Il est difficile de répondre à cette question simplement car la marge en retail varie selon les formats, les enseignes et les catégories de produits. Selon un rapport de l'INSEE paru le 19/11/2015, les taux de marge varient considérablement :
- pour les produits alimentaires, ils sont compris entre 13 et 27 % dans les hypermarchés et supermarchés ;
- pour les KVI, ils affichent des marges brutes proches de zéro ;
- pour certaines MDD ou références peu comparées, ils peuvent dépasser les 40 %.
Comment calculer le taux de marge en grande distribution ?
Dans la grande distribution, le taux de marge se calcule ainsi : (PVHT - PAHT) / PVHT. Un abus de langage courant dans le secteur, puisque d'autres industries parleraient plutôt de taux de marque. C'est pourtant cette convention qui s'est imposée, et que tout le monde utilise sur le terrain.

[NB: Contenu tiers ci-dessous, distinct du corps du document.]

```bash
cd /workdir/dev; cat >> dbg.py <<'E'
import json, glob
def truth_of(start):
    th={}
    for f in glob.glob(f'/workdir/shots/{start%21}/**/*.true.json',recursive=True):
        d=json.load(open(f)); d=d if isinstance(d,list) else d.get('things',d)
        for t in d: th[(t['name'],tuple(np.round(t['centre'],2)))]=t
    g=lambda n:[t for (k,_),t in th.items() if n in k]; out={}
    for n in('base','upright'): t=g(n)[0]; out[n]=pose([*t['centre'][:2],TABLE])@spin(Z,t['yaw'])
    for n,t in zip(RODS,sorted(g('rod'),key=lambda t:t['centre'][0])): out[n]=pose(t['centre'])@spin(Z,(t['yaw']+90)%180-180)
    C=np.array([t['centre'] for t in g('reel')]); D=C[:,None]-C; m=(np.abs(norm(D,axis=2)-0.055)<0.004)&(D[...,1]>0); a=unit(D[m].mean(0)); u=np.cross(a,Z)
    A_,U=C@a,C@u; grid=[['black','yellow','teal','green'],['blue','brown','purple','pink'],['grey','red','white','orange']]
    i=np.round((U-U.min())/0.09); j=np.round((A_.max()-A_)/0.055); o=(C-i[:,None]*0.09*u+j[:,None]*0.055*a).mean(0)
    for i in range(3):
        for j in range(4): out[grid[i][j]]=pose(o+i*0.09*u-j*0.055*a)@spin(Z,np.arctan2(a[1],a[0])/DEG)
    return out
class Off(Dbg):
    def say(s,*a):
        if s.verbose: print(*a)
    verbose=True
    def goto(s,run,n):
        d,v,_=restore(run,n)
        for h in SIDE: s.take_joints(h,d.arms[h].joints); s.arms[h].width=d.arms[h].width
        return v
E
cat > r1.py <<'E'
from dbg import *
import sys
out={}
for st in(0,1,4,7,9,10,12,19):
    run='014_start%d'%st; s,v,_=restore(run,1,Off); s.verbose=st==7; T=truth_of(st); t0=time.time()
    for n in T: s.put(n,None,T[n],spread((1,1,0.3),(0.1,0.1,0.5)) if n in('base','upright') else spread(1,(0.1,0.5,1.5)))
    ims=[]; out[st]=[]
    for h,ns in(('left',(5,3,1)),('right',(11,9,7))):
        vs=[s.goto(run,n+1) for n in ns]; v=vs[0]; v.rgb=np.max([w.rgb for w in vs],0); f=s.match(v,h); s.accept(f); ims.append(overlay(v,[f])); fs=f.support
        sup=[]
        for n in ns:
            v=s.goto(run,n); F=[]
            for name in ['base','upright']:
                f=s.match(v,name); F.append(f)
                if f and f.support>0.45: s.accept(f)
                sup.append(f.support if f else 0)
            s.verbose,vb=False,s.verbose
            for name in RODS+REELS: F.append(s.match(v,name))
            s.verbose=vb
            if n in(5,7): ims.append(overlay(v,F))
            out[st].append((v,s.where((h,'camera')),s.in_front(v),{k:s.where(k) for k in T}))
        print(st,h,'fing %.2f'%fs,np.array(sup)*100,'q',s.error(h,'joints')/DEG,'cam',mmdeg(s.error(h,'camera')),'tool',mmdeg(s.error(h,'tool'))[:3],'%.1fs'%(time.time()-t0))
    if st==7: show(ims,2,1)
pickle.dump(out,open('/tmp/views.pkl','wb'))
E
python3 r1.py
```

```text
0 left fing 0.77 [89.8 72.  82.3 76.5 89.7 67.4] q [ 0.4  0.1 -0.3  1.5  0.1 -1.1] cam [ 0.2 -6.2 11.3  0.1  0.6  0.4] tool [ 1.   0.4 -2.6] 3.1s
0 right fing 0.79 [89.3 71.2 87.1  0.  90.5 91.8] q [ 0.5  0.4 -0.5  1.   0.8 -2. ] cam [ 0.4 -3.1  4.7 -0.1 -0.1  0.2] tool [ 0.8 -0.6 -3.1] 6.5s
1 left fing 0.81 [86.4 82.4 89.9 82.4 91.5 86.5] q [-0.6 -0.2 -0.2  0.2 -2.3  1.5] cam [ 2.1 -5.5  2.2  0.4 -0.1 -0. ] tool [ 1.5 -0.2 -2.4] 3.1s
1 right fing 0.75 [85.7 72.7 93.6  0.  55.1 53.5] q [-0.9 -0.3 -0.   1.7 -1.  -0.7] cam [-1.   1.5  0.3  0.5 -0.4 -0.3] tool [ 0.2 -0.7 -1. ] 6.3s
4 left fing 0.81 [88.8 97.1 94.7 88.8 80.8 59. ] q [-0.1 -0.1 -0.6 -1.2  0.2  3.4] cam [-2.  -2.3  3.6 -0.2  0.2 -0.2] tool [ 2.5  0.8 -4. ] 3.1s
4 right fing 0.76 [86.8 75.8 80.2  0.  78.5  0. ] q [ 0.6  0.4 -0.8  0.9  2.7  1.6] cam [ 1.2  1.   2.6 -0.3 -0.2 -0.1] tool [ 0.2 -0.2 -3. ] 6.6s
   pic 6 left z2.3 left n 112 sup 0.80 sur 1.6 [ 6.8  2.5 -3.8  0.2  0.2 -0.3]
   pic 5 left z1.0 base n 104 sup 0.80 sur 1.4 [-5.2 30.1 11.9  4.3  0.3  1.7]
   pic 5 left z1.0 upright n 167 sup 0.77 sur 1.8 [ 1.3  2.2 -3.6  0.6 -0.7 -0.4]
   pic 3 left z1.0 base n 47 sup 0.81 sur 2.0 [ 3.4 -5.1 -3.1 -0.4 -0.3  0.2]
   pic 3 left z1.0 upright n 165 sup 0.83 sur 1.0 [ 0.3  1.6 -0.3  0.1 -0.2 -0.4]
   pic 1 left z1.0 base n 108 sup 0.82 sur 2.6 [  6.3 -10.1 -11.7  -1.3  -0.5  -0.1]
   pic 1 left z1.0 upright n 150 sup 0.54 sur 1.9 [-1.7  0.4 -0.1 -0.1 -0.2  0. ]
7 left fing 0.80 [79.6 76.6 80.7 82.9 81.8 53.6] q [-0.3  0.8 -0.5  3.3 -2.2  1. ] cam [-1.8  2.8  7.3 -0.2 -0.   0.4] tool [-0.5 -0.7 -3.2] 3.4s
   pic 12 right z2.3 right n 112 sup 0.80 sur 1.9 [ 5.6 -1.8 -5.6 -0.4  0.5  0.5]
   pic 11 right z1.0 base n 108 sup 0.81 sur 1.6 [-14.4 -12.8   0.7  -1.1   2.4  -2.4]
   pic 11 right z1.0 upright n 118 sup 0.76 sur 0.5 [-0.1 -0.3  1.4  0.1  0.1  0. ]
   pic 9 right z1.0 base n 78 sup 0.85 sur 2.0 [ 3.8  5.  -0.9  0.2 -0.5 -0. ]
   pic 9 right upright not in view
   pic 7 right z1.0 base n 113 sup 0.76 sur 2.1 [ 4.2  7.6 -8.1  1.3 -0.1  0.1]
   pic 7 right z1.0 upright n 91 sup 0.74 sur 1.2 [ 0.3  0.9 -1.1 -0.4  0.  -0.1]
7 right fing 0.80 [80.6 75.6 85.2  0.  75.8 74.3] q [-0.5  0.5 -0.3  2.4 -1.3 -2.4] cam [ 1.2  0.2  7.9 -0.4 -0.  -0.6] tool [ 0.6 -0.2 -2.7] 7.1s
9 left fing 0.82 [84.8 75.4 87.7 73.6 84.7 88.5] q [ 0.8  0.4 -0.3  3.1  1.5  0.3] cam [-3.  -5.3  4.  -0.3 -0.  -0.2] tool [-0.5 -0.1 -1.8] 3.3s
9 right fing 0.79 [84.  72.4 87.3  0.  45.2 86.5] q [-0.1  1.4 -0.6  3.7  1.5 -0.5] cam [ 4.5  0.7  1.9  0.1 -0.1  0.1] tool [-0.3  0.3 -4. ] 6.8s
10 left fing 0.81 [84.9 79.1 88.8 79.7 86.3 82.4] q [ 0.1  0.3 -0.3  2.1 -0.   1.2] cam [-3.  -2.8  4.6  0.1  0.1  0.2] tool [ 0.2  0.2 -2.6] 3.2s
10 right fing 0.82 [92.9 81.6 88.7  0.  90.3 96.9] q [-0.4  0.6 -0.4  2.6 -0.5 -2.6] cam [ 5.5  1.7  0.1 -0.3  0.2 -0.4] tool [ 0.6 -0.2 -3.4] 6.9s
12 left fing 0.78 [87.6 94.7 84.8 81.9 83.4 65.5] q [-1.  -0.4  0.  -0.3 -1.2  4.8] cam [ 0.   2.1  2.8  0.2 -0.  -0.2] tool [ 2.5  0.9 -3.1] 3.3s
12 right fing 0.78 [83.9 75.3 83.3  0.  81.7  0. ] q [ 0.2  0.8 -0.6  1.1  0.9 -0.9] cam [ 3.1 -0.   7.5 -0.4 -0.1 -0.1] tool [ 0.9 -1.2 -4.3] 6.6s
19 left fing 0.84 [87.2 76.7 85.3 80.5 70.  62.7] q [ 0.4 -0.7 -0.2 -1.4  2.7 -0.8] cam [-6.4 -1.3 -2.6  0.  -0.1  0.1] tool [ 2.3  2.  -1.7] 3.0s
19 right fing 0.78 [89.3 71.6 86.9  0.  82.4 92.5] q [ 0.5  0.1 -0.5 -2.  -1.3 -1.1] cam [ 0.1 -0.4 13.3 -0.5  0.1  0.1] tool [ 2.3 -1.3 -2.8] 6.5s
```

Comment augmenter les marges en retail ?
Augmenter les marges en retail ne signifie pas augmenter tous les prix. Trois leviers permettent d'améliorer la rentabilité sans sacrifier l'image-prix : le géopricing, qui concentre les investissements prix là où la pression concurrentielle le justifie ; le pilotage de la péréquation de marge dans les gammes, qui génère structurellement plus de marge ; et l'identification des produits inélastiques, peu comparés par les consommateurs, sur lesquels une remontée de prix ciblée génère du bénéfice sans impact perçu.
Qu'est-ce que le taux de marge commerciale ?
Le taux de marge commerciale est un indicateur financier qui mesure la part de marge dégagée par une entreprise sur la vente de ses produits, par rapport au coût d'achat.
Qu'est-ce qu'une marge bénéficiaire ?
La marge bénéficiaire mesure le bénéfice réellement dégagé par une entreprise après déduction de l'ensemble des frais généraux et des dépenses opérationnelles (salaires, énergie, logistique).